Tomorrow is garbage and recycling day around these parts which means I’ve been scurrying about, collecting all the recycling that arrives via the USPS and trips to varied shopping places. Every two weeks I trundle my big blue box on wheels out to my alley and hope. I hope that all those numbers encircled with an arrowed triangle get “reduced, reused, and recycled”. But I know that it is an inexact science, this hope of mine. It is better today than it once was, but it is still not perfect.
Because reducing, reusing and recycling is not enough to break chains.
As I scrubbed out the old peanut butter tub and thought about if I had another need for it in my house (buttons? maybe the Borax?) I automatically checked the bottom for the code. Of course it is a 1, after all, it is a “necked bottle”. Which led me to wonder why the heck isn’t everything made out of the magical stuff that 1s and 2s are? My guess is it comes down to money.
Recycling ain’t cheap folks.
It isn’t cheap because it requires intention and time and dedication.
But these days an entire generation thinks nothing of using the recycling bin instead of just the garbage bin. So there is that. But have we really taught them the most important lesson?
And that lesson is this: There is no away.
Every time you say, please throw “x” away, you really mean, please put this in the receptacle which will send our garbage over to someone else. In my local area, our “garbage” gets thrown away to a far poorer community hundreds of miles away. In other words, there is a smaller community who looked at its space and decided that taking another community’s garbage was worth the money they would receive for it.
So what is your price? Because you have one. What price are you willing to take to receive someone’s garbage?

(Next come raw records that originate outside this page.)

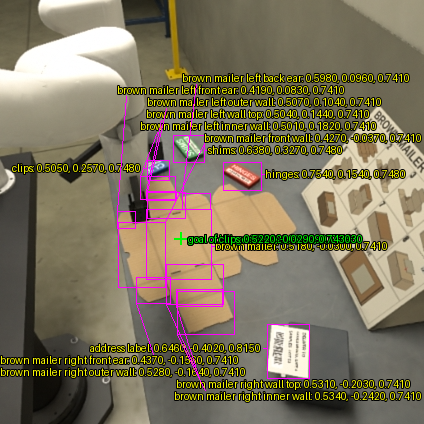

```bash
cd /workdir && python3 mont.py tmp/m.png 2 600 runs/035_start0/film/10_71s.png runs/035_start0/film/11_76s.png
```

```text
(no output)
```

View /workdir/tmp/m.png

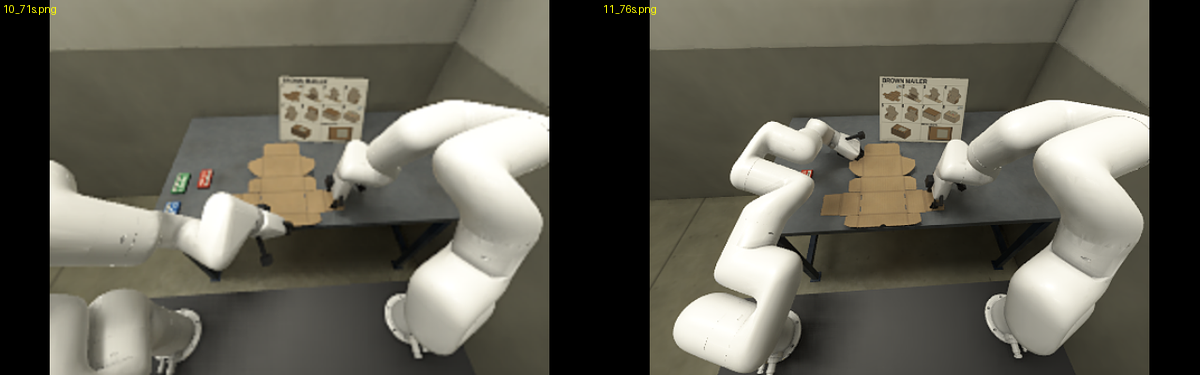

In a vaguely related way, my pondering of literal garbage coincided with my regular struggle with depression and got me thinking about a dear lady who last night read a handful of my words and then sent me a private message. “You ok?” And soon, another wonderful lady sent me a message that included bits of her struggle with depression.
Standing in my kitchen, reveling in the rare blue sky of this wet, wet, wet spring, I scrubbed round and round that peanut butter jar. The soap and water was slippery against the grainy residue of peanut butter. And I was reminded there is no away. Not for our physical garbage and not for our emotional garbage either.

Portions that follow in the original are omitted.